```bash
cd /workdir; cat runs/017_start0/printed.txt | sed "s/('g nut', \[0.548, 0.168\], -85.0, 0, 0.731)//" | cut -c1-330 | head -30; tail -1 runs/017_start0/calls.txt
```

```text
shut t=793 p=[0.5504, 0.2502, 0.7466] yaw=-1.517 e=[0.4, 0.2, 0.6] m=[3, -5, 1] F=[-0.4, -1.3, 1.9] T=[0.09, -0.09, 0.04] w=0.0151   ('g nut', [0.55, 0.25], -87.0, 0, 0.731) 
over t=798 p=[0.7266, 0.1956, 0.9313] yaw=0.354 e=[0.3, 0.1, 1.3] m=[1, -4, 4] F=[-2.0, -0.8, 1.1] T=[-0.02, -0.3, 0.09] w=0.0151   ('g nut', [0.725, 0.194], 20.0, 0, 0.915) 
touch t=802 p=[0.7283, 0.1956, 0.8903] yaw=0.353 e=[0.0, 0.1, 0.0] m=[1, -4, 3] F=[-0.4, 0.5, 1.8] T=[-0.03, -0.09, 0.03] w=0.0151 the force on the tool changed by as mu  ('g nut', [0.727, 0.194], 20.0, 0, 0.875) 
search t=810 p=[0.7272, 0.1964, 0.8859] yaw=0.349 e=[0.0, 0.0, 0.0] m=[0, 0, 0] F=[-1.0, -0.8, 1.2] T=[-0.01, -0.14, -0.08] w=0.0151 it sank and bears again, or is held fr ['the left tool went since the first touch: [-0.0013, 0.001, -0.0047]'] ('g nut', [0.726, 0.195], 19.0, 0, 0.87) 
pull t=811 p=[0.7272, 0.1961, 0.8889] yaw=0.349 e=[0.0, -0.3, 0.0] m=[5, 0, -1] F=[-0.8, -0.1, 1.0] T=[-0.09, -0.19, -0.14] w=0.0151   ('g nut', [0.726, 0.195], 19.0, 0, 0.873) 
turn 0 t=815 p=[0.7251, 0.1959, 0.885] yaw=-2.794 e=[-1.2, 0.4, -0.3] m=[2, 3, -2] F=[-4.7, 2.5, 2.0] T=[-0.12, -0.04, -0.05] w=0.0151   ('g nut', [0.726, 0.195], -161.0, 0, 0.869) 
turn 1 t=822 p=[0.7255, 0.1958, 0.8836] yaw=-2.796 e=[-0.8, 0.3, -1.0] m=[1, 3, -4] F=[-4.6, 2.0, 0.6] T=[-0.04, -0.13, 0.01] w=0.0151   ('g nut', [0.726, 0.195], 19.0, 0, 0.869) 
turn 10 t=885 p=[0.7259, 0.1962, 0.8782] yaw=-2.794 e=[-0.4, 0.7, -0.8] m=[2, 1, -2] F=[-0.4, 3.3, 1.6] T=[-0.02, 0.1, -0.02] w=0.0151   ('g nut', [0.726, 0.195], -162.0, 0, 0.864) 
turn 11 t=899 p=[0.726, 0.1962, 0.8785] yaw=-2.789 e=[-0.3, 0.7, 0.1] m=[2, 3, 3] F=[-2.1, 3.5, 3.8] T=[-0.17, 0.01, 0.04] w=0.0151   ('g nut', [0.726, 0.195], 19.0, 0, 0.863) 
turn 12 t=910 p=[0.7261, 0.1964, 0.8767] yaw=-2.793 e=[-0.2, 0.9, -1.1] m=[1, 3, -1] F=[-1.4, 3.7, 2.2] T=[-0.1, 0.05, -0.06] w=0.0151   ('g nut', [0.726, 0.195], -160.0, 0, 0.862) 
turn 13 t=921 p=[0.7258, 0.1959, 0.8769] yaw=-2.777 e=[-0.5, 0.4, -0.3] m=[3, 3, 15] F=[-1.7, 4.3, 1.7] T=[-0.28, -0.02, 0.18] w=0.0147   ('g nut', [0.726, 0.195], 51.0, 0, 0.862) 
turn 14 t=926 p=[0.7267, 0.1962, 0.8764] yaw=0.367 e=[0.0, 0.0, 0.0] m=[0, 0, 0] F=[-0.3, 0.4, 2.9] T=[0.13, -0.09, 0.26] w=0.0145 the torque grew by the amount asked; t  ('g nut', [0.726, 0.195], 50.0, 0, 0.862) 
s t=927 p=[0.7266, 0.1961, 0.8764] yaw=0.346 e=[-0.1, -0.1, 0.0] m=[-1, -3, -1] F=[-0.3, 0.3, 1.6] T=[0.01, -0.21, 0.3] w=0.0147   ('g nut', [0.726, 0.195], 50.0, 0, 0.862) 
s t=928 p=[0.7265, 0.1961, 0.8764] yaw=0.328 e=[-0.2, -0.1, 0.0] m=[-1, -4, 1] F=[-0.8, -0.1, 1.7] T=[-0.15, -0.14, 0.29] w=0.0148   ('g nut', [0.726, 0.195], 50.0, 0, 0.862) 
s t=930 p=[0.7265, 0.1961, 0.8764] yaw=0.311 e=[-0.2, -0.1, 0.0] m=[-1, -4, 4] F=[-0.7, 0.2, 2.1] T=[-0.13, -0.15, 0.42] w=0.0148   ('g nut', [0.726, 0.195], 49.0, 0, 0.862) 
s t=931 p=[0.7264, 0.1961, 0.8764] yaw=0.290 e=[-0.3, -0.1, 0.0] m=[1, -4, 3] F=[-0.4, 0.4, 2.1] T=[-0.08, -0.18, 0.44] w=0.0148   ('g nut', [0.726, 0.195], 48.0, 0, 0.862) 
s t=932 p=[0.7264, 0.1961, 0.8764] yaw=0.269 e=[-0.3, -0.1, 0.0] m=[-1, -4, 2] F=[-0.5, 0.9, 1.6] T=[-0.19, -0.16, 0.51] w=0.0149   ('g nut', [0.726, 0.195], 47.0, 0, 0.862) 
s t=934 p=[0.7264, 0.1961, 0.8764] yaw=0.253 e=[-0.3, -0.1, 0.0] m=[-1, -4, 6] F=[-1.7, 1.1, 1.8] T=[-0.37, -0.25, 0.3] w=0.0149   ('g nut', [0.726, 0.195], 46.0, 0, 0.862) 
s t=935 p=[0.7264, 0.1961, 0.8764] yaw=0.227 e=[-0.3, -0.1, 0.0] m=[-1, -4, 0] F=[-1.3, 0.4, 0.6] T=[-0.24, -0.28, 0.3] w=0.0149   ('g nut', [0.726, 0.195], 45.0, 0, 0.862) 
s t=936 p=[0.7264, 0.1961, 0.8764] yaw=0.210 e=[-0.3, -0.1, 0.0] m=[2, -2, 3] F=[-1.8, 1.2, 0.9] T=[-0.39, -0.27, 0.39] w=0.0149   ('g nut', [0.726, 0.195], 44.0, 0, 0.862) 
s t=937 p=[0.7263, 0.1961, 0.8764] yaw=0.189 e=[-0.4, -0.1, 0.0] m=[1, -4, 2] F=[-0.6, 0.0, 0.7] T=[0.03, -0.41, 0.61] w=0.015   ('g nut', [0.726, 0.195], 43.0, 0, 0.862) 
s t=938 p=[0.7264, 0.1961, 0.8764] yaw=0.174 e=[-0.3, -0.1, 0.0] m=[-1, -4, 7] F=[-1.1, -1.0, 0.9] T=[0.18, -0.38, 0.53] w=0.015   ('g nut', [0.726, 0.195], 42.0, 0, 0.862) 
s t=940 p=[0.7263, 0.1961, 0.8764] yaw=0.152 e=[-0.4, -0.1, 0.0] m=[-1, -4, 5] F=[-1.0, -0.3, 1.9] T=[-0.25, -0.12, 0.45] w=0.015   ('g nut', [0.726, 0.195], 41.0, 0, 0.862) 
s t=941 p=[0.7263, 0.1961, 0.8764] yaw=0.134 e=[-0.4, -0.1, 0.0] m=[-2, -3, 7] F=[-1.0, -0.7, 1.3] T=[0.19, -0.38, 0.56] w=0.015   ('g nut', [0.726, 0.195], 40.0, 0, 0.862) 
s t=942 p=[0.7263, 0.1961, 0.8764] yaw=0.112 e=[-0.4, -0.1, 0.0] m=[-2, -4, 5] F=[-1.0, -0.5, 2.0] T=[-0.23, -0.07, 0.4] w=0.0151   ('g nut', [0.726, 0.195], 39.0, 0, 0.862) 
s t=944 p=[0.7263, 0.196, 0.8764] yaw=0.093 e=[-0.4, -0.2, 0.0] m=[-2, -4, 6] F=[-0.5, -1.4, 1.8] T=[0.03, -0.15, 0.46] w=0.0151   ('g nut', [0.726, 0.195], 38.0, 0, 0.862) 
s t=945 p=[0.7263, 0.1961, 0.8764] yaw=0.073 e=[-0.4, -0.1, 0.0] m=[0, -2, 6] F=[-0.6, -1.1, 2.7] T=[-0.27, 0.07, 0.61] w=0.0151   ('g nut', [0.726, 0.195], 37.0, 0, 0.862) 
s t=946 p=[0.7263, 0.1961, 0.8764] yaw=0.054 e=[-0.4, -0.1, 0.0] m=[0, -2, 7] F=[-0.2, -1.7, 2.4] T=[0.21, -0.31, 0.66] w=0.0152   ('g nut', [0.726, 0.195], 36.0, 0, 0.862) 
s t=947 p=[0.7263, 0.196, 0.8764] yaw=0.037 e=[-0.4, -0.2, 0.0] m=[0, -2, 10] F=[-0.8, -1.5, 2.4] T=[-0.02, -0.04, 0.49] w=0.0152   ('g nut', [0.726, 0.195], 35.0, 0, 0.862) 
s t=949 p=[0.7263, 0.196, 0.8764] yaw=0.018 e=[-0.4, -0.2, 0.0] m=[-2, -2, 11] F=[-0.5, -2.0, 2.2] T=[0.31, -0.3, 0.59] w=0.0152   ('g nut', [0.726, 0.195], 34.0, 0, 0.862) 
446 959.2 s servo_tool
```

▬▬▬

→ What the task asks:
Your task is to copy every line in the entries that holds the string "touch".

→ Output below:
touch t=802 p=[0.7283, 0.1956, 0.8903] yaw=0.353 e=[0.0, 0.1, 0.0] m=[1, -4, 3] F=[-0.4, 0.5, 1.8] T=[-0.03, -0.09, 0.03] w=0.0151 the force on the tool changed by as mu  ('g nut', [0.727, 0.194], 20.0, 0, 0.875) 
search t=810 p=[0.7272, 0.1964, 0.8859] yaw=0.349 e=[0.0, 0.0, 0.0] m=[0, 0, 0] F=[-1.0, -0.8, 1.2] T=[-0.01, -0.14, -0.08] w=0.0151 it sank and bears again, or is held fr ['the left tool went since the first touch: [-0.0013, 0.001, -0.0047]'] ('g nut', [0.726, 0.195], 19.0, 0, 0.87) 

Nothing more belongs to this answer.